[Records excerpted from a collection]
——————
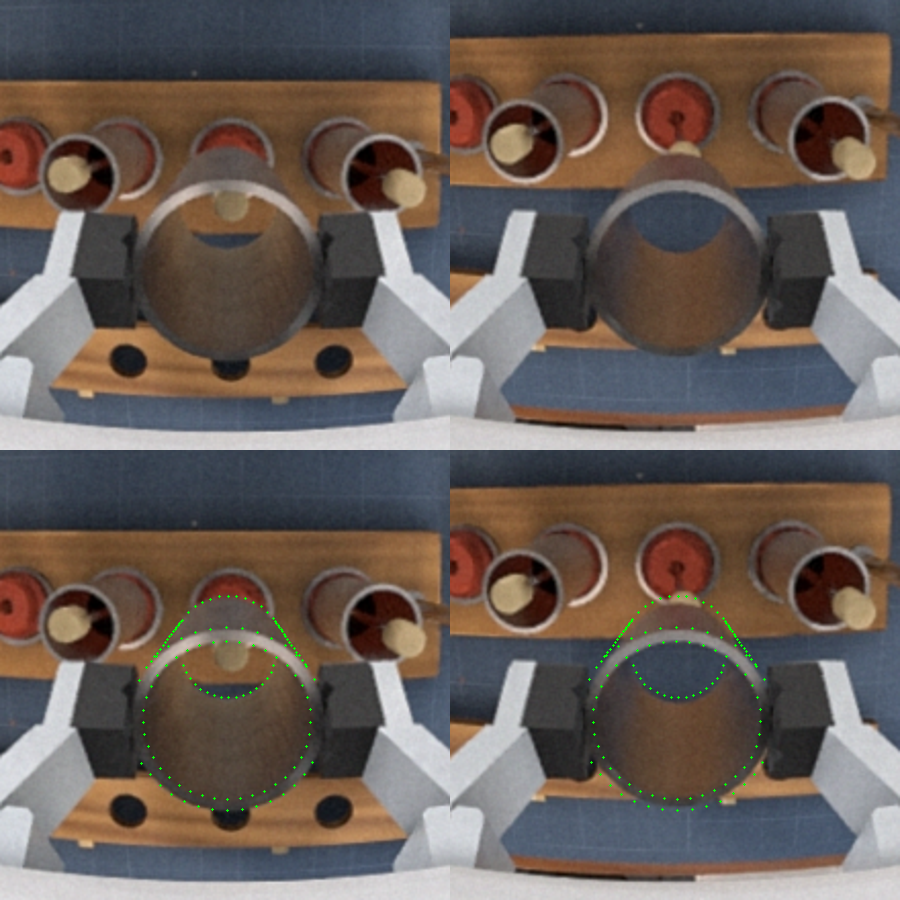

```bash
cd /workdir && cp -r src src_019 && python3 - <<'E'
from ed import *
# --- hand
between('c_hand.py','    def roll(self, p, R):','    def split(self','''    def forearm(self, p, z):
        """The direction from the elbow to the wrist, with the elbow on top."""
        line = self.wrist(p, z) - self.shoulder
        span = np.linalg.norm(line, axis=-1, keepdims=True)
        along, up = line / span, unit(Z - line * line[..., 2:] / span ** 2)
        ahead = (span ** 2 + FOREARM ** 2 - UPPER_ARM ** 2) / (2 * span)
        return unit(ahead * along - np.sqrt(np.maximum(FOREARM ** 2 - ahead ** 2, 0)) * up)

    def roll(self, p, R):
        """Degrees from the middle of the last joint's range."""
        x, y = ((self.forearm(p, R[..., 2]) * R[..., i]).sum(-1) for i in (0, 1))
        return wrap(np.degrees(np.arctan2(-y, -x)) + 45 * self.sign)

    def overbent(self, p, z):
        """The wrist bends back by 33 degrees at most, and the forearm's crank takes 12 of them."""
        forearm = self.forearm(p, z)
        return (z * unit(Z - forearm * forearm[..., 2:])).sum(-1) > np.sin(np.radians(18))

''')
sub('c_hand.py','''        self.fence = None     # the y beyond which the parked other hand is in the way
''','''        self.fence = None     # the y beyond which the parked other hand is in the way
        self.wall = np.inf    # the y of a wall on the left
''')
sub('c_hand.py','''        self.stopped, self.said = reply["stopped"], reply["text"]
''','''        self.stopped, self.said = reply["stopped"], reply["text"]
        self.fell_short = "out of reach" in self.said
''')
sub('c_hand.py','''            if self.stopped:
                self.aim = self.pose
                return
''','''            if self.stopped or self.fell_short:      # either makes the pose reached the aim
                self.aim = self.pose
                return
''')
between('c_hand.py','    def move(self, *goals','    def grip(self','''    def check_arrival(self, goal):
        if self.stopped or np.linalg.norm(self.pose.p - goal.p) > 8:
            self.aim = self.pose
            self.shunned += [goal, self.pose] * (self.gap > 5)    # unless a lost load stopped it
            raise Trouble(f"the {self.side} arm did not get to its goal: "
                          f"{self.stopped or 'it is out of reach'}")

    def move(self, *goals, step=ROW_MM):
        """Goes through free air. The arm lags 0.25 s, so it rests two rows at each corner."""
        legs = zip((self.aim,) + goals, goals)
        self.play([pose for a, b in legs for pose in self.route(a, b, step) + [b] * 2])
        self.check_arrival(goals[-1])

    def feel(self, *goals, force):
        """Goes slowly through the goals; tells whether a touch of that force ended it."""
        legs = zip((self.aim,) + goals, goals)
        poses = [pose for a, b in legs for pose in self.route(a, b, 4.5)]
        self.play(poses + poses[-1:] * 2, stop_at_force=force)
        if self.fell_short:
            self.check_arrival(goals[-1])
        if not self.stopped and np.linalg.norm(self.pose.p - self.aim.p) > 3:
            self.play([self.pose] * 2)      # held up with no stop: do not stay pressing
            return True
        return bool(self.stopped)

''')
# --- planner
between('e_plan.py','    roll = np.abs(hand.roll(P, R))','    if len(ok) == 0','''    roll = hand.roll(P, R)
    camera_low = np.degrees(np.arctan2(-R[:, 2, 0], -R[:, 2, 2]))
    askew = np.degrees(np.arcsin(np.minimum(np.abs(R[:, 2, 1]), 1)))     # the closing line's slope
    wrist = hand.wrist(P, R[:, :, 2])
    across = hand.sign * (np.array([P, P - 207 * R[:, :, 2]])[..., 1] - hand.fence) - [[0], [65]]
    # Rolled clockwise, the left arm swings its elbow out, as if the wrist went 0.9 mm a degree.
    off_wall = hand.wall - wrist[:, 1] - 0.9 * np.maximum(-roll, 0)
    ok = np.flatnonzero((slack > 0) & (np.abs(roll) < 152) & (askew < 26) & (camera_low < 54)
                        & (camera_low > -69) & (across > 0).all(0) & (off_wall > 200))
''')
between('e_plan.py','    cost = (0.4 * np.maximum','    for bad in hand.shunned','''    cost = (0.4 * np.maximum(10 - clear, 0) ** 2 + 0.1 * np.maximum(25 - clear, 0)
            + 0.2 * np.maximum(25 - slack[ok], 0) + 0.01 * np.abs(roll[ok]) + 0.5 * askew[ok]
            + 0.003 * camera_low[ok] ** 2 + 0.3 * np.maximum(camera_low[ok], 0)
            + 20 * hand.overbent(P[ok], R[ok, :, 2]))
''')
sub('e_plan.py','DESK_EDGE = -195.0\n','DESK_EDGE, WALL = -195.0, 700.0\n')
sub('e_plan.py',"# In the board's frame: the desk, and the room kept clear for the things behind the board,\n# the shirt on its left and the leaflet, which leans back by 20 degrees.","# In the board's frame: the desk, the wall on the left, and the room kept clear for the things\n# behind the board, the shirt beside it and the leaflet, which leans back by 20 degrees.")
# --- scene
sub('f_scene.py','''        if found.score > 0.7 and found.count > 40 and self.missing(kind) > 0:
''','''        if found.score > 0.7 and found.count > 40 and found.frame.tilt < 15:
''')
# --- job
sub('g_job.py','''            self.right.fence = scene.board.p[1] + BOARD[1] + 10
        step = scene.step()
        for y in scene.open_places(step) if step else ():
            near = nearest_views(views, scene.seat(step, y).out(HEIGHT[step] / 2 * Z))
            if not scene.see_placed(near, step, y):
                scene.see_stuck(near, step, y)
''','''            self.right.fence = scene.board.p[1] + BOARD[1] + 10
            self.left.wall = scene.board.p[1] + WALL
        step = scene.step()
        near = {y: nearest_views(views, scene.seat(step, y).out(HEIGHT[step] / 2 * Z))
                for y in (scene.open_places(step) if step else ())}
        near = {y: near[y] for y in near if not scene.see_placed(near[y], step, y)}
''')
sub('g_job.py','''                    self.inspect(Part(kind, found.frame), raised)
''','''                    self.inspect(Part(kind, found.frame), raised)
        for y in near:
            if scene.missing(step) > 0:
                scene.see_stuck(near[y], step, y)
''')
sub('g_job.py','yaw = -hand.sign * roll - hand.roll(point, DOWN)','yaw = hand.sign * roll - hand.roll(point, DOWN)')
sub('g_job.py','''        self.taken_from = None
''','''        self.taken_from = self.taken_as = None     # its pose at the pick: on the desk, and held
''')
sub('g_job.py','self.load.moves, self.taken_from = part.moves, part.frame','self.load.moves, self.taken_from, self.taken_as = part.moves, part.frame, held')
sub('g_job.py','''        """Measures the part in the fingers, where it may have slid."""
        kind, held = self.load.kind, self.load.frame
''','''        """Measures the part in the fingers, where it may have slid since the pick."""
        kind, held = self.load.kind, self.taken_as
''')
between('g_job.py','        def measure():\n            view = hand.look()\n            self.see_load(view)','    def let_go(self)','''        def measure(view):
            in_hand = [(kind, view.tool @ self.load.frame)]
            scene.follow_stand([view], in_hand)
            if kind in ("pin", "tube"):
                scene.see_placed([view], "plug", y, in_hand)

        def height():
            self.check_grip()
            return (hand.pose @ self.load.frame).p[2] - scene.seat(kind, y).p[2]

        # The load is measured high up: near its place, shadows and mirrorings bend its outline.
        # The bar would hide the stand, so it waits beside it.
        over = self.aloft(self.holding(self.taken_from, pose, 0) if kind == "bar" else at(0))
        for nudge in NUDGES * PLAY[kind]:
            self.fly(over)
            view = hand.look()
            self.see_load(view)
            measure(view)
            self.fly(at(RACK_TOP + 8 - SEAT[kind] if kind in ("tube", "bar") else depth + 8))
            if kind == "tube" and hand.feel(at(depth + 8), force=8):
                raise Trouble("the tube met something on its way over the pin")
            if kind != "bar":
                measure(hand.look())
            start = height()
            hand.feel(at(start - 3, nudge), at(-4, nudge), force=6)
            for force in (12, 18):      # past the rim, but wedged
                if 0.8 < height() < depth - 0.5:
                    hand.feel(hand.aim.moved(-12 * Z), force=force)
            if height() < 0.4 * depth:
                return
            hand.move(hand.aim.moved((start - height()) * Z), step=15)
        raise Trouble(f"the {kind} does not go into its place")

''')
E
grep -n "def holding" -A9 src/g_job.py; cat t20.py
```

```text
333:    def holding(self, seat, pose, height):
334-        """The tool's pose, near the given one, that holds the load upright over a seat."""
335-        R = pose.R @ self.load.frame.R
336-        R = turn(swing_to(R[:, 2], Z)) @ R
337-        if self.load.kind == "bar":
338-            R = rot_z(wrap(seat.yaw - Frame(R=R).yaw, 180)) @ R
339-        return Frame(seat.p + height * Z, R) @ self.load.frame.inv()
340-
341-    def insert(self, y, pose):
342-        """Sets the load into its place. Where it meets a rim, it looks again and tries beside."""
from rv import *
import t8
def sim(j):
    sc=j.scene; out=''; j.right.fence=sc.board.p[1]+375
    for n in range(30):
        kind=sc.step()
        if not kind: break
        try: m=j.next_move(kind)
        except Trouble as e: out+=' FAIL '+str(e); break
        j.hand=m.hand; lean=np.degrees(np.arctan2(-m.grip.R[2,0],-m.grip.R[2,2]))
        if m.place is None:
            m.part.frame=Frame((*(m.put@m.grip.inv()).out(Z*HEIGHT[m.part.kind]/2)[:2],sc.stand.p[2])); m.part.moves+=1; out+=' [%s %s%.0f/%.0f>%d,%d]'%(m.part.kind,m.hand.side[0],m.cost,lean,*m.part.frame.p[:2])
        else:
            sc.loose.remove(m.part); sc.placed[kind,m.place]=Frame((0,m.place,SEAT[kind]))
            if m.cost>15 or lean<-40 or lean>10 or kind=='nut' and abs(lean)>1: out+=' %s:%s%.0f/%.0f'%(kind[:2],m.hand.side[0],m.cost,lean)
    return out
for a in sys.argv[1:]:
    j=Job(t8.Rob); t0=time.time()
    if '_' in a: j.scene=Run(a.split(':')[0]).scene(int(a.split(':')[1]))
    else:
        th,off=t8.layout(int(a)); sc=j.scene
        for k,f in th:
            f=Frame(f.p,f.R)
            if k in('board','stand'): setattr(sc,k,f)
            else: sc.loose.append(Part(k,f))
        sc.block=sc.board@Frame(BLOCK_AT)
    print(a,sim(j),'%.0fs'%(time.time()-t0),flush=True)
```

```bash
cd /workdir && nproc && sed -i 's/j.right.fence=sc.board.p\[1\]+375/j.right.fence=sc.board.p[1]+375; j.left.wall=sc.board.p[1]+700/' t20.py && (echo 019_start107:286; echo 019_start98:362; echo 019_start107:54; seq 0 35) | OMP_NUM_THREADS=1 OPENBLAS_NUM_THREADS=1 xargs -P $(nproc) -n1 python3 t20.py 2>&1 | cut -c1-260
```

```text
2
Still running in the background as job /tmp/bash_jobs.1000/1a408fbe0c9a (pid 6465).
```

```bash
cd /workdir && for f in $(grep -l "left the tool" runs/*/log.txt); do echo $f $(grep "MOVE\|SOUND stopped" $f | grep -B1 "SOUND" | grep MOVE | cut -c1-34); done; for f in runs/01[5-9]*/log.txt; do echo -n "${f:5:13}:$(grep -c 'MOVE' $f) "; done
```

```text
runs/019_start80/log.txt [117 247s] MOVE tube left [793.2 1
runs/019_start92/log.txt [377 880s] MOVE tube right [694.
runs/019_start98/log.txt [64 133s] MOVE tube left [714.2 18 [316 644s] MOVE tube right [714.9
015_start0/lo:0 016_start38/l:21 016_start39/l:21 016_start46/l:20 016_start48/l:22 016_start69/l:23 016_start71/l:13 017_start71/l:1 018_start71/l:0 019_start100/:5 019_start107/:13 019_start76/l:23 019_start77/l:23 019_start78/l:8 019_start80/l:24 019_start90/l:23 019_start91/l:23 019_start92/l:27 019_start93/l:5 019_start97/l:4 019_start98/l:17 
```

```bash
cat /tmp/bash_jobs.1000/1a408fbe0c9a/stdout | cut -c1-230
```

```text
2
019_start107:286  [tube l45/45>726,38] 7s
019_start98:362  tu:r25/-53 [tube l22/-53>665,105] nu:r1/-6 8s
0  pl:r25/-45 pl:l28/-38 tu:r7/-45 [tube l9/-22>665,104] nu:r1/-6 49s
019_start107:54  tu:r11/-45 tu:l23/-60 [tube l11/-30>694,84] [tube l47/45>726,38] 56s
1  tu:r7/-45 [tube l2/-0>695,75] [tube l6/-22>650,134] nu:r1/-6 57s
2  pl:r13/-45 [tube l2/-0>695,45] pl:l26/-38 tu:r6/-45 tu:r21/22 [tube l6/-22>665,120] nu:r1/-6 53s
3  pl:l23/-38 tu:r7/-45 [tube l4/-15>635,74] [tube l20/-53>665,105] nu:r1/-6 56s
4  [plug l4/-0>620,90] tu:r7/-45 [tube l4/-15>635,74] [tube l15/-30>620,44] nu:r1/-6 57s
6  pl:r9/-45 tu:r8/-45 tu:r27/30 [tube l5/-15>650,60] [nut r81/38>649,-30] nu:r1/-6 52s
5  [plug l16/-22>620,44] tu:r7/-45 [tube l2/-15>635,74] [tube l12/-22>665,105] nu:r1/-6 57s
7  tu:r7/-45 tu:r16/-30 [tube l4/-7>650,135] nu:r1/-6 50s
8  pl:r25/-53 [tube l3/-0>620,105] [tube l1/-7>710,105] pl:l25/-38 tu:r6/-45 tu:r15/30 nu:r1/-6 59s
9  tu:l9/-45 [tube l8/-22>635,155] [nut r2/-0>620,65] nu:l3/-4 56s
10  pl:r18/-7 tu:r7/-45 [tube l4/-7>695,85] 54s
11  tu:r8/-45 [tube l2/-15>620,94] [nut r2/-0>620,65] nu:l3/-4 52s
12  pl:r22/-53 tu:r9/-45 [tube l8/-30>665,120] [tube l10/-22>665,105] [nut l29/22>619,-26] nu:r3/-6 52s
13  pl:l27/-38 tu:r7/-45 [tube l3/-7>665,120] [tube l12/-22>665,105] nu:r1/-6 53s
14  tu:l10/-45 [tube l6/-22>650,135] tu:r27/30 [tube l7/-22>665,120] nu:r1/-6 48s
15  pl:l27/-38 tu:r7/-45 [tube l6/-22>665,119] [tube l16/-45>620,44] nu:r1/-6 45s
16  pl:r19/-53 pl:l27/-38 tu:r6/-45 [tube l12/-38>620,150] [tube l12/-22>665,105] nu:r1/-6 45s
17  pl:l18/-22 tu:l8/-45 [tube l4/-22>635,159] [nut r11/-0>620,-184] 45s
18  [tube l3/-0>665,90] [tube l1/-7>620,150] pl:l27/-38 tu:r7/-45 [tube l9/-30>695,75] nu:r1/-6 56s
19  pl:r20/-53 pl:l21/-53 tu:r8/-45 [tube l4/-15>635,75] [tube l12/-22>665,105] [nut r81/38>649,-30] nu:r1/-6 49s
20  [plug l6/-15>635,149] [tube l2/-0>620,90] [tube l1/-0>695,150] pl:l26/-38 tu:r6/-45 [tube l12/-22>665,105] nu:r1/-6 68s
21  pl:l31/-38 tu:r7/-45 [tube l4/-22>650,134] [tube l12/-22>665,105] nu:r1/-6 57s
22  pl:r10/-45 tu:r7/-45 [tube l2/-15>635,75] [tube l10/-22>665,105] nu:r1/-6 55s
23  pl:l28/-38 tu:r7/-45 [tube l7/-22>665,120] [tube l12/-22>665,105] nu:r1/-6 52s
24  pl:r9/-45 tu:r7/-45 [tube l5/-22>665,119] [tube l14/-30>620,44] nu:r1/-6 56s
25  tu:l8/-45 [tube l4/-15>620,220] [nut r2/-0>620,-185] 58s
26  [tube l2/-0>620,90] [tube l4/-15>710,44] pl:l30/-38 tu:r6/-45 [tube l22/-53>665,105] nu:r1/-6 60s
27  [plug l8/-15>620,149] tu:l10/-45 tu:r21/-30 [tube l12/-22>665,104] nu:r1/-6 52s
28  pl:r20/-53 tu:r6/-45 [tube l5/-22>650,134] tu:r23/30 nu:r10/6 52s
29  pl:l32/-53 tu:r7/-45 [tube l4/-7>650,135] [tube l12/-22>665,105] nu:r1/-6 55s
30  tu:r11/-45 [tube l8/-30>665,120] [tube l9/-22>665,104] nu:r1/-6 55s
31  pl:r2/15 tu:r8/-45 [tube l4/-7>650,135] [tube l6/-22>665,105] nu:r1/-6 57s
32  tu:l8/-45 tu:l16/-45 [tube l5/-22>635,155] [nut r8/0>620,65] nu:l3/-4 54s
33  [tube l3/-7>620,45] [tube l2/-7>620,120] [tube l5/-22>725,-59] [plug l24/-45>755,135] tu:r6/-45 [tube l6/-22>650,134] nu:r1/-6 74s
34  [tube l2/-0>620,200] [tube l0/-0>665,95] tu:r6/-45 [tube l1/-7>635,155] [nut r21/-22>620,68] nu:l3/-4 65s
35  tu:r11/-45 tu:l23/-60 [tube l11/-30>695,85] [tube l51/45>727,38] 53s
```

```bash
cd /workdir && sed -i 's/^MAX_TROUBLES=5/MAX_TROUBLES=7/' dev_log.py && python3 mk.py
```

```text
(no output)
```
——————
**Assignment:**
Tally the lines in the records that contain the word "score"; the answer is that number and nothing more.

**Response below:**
2